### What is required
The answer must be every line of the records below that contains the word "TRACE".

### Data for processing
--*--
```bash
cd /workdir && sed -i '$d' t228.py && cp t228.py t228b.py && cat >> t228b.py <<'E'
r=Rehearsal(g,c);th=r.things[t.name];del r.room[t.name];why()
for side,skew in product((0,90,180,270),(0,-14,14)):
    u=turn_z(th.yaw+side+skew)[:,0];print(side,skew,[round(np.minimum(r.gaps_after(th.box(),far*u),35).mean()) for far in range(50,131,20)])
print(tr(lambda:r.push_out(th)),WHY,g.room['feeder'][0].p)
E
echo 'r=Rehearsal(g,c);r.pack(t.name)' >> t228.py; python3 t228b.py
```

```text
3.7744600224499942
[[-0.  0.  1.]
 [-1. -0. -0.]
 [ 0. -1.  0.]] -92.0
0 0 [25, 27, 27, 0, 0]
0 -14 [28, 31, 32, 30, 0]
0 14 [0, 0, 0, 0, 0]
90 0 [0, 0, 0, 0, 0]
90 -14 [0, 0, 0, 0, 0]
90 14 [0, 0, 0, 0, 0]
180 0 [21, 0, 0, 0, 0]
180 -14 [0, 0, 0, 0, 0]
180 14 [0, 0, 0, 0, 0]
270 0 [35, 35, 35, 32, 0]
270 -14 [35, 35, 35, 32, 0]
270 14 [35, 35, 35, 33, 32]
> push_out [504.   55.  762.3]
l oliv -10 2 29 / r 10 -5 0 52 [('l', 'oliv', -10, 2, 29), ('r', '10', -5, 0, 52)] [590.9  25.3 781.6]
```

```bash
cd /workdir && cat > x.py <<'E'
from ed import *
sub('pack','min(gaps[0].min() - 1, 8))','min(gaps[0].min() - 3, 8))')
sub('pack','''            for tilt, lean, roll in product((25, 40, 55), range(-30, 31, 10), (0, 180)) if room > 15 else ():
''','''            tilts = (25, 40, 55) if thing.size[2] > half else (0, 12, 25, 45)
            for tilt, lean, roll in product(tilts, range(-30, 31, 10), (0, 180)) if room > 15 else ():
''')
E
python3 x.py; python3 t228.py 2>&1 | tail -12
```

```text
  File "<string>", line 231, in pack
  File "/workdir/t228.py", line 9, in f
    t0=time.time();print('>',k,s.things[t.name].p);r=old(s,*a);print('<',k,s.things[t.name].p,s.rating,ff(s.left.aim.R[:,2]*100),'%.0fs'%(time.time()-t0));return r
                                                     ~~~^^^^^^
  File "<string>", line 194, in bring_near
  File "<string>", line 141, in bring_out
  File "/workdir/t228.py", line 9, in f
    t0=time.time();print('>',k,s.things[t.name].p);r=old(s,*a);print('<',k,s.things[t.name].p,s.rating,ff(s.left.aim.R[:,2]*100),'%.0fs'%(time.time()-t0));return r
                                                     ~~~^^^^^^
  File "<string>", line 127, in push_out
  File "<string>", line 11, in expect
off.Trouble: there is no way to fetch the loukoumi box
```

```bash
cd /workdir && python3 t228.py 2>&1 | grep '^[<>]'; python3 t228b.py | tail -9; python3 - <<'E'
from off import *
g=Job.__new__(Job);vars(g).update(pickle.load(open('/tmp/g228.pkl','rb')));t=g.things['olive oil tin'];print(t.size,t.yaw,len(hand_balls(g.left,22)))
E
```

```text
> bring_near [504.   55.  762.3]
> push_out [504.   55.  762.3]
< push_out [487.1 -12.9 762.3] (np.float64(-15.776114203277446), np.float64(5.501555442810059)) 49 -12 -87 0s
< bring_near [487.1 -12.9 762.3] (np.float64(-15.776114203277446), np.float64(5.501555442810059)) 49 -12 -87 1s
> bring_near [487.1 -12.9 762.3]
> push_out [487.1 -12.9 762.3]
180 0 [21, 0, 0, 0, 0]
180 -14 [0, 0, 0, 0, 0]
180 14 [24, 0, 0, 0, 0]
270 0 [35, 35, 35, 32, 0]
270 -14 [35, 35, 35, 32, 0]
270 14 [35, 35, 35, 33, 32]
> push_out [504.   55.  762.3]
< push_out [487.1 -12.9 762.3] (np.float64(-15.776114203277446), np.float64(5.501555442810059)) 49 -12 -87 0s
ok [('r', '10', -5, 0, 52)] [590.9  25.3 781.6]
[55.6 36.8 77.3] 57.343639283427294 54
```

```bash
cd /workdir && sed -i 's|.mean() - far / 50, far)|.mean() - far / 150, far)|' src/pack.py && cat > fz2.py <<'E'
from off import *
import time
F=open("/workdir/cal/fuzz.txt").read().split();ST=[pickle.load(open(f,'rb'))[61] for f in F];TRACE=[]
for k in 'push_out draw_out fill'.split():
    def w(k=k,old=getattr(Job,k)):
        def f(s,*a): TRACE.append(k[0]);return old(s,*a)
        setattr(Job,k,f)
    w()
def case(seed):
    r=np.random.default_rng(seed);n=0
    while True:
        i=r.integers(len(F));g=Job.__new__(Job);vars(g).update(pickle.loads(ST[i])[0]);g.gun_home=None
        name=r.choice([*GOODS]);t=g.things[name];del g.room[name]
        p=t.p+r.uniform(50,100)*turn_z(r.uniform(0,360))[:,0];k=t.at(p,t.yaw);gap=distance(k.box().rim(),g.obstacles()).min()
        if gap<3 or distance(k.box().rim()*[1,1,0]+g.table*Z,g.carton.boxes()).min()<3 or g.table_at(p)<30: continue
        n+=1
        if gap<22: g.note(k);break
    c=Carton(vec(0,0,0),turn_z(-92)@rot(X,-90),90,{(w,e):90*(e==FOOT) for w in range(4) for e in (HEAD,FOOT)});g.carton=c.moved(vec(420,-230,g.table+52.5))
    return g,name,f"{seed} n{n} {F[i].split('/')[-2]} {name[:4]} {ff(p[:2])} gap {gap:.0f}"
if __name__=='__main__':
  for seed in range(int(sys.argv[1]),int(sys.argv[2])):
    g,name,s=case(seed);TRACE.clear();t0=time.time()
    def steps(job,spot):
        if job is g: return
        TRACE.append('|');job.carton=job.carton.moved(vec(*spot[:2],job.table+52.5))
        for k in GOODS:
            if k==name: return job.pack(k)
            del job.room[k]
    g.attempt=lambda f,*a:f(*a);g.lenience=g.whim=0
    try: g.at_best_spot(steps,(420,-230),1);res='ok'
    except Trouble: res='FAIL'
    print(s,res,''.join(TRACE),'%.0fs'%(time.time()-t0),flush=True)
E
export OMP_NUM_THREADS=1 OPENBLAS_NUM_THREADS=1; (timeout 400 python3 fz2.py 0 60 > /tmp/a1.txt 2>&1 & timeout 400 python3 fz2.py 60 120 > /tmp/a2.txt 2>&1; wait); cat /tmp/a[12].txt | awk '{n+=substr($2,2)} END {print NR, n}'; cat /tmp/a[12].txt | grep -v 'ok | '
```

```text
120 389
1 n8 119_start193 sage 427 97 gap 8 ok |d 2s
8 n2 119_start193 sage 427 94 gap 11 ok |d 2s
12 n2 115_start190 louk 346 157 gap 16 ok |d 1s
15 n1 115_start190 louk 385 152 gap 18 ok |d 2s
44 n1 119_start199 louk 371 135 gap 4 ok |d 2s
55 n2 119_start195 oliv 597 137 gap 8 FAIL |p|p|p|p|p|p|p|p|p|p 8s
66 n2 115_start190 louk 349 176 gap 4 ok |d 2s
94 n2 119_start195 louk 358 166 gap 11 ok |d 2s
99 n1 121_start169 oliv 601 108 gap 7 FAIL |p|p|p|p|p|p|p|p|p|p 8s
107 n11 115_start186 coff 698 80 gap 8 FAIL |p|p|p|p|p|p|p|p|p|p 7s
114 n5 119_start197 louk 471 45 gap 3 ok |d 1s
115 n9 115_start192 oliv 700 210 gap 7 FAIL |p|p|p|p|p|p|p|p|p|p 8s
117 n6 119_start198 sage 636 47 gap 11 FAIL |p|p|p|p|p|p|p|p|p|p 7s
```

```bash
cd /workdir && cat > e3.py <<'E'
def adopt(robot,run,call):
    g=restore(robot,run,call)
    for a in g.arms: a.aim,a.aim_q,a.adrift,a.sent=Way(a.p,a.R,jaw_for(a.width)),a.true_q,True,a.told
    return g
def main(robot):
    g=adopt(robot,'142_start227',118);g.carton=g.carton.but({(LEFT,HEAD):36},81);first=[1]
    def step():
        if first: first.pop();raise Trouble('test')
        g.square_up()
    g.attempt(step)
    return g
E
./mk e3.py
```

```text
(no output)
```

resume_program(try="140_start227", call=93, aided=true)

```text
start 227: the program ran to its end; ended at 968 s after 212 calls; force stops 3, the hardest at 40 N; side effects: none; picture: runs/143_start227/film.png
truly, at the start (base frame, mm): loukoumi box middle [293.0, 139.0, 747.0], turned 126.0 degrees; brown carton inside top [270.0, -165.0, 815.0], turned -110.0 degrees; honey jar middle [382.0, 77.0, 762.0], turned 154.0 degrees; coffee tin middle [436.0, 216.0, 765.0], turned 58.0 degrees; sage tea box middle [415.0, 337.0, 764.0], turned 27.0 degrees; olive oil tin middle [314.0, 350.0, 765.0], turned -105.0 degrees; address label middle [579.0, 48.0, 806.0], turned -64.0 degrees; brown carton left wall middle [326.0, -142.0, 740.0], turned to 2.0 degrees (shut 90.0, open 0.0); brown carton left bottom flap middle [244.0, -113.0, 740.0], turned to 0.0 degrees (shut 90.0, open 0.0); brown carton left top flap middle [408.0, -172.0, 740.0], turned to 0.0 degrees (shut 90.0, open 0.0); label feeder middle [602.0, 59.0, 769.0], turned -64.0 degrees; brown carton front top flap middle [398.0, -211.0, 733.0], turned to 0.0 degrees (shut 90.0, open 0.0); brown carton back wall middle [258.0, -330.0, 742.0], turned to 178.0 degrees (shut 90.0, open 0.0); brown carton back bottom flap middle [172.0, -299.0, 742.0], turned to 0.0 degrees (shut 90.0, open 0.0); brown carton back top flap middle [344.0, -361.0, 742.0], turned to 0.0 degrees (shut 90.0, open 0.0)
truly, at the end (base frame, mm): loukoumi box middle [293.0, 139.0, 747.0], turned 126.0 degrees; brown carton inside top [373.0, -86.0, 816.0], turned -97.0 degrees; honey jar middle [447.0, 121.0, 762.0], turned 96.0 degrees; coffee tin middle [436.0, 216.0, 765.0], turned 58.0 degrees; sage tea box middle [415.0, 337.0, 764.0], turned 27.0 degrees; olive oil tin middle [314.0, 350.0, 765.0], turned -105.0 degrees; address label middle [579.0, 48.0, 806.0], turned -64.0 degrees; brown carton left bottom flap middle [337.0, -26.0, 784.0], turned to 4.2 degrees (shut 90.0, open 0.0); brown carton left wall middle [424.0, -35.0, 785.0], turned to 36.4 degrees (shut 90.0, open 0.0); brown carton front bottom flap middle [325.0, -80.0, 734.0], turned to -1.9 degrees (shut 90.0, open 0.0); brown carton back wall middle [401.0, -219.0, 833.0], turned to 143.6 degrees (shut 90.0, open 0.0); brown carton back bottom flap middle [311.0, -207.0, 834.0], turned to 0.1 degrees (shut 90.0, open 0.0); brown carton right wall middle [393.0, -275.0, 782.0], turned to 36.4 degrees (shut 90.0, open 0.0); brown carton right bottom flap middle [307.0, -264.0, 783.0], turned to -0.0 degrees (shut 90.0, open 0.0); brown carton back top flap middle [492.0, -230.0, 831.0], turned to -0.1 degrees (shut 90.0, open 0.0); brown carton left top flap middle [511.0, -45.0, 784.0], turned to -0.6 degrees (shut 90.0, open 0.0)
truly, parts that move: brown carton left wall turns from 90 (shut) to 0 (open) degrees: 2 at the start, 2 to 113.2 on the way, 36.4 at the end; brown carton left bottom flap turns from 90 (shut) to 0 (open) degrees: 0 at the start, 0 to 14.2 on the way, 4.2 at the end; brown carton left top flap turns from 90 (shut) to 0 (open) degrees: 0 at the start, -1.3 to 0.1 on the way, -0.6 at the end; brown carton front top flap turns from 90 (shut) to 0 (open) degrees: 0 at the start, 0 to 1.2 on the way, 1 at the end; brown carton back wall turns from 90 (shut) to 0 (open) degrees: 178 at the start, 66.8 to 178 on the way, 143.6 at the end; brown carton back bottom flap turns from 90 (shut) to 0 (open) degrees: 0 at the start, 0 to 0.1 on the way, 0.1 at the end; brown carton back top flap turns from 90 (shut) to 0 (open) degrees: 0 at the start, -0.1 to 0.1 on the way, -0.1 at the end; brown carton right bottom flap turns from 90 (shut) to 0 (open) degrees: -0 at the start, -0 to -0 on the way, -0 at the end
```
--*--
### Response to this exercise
F=open("/workdir/cal/fuzz.txt").read().split();ST=[pickle.load(open(f,'rb'))[61] for f in F];TRACE=[]
        def f(s,*a): TRACE.append(k[0]);return old(s,*a)
    g,name,s=case(seed);TRACE.clear();t0=time.time()
        TRACE.append('|');job.carton=job.carton.moved(vec(*spot[:2],job.table+52.5))
    print(s,res,''.join(TRACE),'%.0fs'%(time.time()-t0),flush=True)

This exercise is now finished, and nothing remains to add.